The Airtasker website does not provide information regarding minimum wage rates, the terms of relevant Awards or other employment standards. However, it does provide recommended hourly rates of pay for the most common job categories (Airtasker, 2017b). Initially, when the author analysed recommended rates of pay as part of a Unions NSW study of Airtasker, they were below the relevant Award minima. For example, in August 2016, Airtasker’s lowest suggested hourly rate was for data entry with a suggested rate of AUD17.00 per hour. When the 15% Airtasker fee was deducted, this saw workers paid AUD14.45 per hour – well below the minimum award rate of AUD23.53,Footnote 6 and even lower than the statutory minimum wage of AUD17.70. The recommended rate for cleaning was AUD20.00 per hour (with AUD17.00 paid to the worker) and AUD25.00 per hour for retail (AUD21.25 paid to the worker). Airtasker workers are not paid superannuation, casual loadings or additional allowances. Taking into account these additional costs, Airtasker’s recommended rates of pay in August 2016 represented a significant underpayment compared to the relevant Awards. The rates contained no allowances for tools, travel time or other related costs incurred by workers (Airtasker, 2017b)
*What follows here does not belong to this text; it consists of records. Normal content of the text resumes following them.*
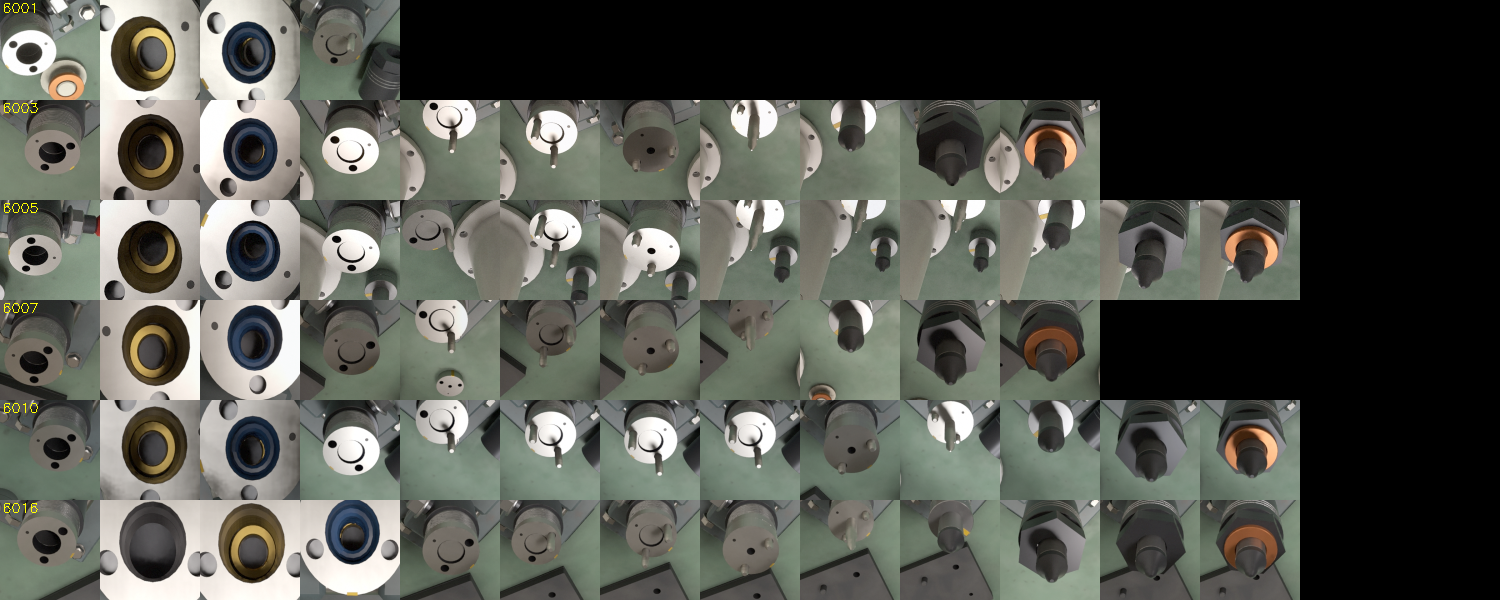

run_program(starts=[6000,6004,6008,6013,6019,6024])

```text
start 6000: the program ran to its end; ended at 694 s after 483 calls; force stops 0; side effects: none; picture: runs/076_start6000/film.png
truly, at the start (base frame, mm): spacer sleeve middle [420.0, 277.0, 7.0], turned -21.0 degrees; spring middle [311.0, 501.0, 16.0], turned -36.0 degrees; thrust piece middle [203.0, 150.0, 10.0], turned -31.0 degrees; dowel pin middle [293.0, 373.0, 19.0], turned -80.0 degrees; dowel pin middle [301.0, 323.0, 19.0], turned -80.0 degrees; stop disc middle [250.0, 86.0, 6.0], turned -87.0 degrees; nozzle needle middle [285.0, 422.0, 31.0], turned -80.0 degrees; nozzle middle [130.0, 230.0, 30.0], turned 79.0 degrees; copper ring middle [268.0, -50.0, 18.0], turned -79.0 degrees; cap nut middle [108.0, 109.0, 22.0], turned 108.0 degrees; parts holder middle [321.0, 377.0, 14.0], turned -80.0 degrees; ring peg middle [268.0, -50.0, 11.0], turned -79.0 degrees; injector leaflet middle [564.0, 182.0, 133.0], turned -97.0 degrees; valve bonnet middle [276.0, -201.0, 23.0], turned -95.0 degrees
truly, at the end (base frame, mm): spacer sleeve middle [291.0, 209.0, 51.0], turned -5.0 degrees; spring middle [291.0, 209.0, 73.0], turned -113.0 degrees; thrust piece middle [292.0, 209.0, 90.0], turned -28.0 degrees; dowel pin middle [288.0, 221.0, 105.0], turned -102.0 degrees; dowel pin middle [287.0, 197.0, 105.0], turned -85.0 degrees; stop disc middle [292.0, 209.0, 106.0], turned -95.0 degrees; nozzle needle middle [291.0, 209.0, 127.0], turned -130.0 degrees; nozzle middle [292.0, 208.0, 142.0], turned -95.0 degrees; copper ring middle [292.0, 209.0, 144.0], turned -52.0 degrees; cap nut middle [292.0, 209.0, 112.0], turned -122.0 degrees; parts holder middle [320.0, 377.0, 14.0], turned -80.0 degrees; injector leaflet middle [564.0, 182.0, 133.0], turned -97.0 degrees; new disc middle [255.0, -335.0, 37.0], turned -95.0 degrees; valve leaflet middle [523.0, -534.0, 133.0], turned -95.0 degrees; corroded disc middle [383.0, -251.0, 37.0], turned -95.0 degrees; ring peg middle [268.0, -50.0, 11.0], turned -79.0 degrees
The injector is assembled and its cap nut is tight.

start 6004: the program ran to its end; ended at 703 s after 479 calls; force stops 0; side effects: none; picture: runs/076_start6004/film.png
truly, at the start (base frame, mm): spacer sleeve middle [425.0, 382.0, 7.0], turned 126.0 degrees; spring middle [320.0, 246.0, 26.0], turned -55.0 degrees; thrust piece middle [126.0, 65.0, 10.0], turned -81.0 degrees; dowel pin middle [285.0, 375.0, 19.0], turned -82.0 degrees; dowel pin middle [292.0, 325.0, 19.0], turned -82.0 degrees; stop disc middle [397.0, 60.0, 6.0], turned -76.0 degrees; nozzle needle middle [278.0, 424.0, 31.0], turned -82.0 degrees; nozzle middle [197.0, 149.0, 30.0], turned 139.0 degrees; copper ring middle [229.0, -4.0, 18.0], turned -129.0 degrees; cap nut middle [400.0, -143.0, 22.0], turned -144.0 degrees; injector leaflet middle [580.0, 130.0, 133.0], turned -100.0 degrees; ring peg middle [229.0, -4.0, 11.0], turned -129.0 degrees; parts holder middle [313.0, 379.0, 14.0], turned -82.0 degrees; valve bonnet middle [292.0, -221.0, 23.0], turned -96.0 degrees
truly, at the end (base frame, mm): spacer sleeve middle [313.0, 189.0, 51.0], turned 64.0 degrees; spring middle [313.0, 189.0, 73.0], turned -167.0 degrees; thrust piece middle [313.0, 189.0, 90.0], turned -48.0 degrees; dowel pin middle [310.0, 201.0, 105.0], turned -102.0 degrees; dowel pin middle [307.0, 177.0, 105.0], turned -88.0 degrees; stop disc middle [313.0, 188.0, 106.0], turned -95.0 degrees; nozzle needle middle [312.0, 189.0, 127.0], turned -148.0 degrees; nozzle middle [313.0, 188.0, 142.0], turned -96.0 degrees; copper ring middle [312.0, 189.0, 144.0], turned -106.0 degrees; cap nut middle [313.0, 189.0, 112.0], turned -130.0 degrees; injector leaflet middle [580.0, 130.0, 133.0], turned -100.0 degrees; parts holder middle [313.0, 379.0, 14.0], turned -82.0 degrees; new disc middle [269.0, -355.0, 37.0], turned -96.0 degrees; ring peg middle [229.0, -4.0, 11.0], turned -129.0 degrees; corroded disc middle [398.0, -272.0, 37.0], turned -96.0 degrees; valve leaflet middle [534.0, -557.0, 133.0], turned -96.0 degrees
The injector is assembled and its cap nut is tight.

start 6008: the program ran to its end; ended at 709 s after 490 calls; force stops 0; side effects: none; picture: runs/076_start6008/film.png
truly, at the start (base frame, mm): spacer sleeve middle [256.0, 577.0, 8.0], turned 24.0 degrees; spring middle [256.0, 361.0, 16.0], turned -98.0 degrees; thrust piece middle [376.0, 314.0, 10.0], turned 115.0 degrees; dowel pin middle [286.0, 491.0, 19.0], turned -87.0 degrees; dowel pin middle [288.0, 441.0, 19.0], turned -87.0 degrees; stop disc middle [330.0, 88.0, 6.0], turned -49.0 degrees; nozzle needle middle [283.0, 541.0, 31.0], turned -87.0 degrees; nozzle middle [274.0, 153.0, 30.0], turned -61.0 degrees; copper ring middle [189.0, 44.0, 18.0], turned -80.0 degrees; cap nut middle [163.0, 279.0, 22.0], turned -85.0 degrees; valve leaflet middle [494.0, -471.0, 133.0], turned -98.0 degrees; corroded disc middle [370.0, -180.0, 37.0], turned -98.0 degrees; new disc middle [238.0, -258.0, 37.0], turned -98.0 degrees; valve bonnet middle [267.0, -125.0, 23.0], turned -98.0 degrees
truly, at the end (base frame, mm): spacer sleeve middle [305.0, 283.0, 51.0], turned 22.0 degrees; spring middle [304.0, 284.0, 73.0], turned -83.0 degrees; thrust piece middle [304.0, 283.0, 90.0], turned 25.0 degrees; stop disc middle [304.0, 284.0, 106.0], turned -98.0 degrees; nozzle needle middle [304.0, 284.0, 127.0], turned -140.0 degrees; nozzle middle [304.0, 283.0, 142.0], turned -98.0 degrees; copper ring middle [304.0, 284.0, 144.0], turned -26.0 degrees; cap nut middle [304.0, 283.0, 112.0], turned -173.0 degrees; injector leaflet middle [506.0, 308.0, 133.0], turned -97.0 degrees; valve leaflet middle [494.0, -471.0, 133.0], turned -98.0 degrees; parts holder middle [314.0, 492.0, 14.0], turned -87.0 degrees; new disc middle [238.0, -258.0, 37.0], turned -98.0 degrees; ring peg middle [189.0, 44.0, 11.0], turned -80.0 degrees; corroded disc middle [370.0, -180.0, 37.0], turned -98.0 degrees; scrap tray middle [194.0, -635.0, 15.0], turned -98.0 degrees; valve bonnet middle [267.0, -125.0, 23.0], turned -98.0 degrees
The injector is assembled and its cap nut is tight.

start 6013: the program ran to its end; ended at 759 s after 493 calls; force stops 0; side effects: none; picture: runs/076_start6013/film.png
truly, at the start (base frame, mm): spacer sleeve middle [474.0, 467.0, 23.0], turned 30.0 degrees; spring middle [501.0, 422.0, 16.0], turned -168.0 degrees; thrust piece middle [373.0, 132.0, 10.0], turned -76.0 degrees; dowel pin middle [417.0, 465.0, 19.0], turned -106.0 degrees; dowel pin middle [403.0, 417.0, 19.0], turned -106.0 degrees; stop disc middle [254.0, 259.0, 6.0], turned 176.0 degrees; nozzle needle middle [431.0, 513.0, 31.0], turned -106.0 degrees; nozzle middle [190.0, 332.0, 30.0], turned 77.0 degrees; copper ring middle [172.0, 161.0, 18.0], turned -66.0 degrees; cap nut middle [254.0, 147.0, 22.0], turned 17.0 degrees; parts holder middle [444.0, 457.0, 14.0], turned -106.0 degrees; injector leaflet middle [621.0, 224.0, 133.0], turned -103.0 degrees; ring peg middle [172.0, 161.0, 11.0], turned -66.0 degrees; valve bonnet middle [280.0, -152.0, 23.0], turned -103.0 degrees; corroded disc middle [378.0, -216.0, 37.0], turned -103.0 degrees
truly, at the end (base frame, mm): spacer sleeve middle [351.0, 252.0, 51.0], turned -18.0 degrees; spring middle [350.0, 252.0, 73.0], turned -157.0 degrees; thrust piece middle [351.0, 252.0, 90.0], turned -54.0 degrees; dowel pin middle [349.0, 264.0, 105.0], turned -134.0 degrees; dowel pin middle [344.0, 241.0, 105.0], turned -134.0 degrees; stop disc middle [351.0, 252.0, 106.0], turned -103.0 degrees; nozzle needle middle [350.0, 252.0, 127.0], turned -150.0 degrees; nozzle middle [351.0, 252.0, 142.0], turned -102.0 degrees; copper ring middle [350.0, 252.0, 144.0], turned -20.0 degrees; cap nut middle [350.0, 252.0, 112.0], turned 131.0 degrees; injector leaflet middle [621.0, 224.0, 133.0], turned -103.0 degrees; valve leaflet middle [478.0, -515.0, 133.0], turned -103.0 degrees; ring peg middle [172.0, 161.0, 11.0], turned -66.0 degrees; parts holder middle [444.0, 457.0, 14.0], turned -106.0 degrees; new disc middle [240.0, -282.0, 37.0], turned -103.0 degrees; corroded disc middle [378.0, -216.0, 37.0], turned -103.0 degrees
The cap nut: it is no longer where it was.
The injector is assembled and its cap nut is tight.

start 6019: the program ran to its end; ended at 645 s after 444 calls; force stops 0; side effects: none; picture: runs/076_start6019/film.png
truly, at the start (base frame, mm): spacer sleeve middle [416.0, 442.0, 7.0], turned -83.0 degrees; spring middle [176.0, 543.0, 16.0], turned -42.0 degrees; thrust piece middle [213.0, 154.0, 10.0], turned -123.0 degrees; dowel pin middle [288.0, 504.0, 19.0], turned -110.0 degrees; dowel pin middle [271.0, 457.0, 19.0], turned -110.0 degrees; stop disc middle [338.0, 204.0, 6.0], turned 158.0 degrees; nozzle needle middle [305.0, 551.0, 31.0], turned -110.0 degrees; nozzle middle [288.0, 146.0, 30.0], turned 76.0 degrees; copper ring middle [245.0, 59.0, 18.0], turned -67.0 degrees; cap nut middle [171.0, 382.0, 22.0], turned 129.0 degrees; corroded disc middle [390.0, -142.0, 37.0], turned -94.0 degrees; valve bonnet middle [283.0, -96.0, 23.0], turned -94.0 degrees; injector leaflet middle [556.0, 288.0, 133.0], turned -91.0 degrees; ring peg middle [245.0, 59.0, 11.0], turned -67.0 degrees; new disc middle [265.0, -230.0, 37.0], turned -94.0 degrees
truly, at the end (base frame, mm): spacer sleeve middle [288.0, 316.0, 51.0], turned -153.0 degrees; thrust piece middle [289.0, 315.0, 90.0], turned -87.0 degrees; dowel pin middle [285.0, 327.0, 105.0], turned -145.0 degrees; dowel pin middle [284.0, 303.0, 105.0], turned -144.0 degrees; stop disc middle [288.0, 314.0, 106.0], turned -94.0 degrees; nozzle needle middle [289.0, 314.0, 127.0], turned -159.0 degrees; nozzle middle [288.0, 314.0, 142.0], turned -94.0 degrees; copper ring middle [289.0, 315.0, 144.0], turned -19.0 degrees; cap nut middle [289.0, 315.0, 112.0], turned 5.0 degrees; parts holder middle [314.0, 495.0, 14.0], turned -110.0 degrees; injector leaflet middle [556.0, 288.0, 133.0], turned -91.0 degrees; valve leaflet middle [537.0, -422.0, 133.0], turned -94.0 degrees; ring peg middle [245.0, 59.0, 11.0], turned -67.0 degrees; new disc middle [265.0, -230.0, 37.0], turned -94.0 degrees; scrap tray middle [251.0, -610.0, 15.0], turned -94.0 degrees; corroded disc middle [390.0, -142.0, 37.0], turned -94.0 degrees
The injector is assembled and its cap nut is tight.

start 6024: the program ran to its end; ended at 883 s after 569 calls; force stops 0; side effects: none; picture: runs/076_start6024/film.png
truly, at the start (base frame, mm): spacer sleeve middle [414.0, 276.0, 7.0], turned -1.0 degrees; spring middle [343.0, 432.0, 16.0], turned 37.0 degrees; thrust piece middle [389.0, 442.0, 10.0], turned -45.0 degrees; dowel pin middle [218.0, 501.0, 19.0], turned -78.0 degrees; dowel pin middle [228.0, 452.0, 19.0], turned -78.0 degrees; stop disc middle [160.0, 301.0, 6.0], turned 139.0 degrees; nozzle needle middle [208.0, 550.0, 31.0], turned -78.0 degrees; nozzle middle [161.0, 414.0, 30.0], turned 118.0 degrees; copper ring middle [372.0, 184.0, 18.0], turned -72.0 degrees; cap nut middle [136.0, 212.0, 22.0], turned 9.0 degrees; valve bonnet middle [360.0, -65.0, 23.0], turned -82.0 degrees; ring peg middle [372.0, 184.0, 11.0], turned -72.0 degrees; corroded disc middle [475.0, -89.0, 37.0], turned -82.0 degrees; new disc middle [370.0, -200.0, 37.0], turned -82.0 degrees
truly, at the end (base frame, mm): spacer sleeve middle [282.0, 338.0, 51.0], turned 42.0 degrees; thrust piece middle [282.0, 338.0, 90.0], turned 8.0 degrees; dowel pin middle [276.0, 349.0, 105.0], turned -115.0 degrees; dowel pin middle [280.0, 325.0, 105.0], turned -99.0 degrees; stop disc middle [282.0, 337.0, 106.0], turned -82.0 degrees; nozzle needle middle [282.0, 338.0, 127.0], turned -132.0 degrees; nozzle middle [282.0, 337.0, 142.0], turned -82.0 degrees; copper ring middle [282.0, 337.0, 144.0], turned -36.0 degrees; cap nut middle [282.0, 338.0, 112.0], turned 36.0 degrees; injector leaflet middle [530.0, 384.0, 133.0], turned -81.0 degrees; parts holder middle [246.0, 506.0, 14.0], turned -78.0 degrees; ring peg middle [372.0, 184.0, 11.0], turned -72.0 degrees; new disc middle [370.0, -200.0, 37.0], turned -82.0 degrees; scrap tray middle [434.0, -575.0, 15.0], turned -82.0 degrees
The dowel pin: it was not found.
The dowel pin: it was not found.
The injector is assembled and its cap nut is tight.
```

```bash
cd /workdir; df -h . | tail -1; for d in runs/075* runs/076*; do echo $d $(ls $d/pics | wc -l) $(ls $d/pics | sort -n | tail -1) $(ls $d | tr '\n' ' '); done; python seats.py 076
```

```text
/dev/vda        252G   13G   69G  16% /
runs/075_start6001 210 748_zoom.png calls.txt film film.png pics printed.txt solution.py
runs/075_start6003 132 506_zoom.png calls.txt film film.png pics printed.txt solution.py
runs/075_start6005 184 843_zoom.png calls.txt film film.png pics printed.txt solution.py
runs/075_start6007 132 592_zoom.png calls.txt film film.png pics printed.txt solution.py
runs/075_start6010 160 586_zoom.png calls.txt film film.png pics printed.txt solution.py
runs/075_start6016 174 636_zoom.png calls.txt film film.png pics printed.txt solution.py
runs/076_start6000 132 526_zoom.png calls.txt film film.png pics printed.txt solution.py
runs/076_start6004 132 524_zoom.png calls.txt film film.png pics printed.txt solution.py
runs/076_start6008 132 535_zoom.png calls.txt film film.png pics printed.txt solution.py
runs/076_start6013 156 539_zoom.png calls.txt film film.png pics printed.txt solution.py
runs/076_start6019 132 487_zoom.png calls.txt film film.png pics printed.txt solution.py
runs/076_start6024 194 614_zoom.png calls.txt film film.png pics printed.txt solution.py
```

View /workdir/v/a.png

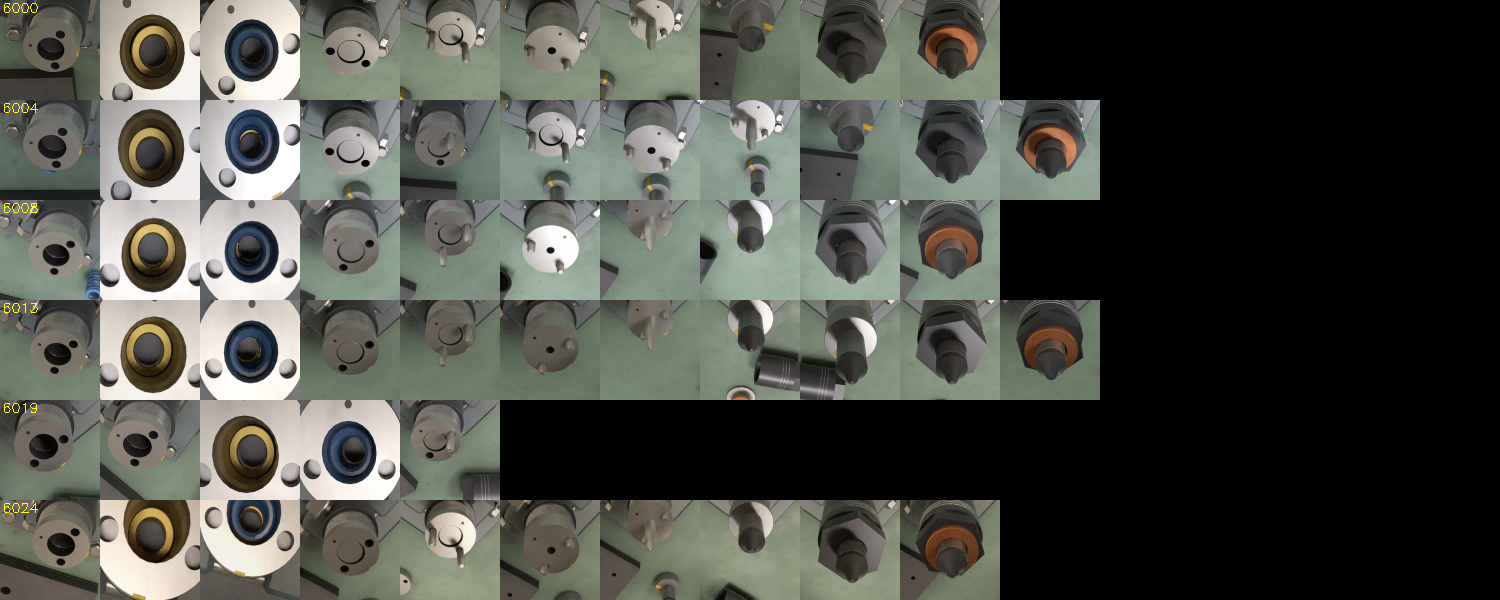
The rates of pay recommended by Airtasker were (and are) only provided as a guide and are not enforceable. In defending this approach, Airtasker claims to be facilitating a marketplace in which the interaction of end-users and workers determines the value of jobs (Airtasker, 2017b). This claim, assuming equal exchange on an online marketplace, ignores the lack of full information, the dependent nature of workers, their limited individual bargaining power and the degree of compulsion exerted by high levels of unemployment and underemployment in the broader labour market. The purpose of minimum legal standards, after all, is to establish a ‘floor’ to the labour market, below which market competition is not allowed to drive wages and conditions. As long as workers on Airtasker and similar platforms continue to be treated as independent contractors, with pay determined through micro-agreements between customers and workers, it will be difficult for minimum rates of pay to ever be truly enforceable. Increasing recommended rates of pay, and at least acknowledging the relevance of statutory minimums, is an important step towards acknowledging that basic standards should apply to work and wages regardless of a worker’s classification. This would need to be accompanied by meaningful efforts to enforce those recommended minimums.

Insurance and safety

Airtasker workers are covered under the company’s AUD20 million insurance policy, which provides insurance for third-party damage caused to the job-poster or their property (Airtasker, 2016a). The policy does not include workers’ compensation protections and explicitly excludes personal injury or property claims on the part of workers. This dichotomy between Airtasker’s recognition that it could be responsible for harm caused by its workers, but not for harm caused to its workers, is self-evidently asymmetrical, suggesting that the company is more concerned with assuring its potential customers than with protecting its workers.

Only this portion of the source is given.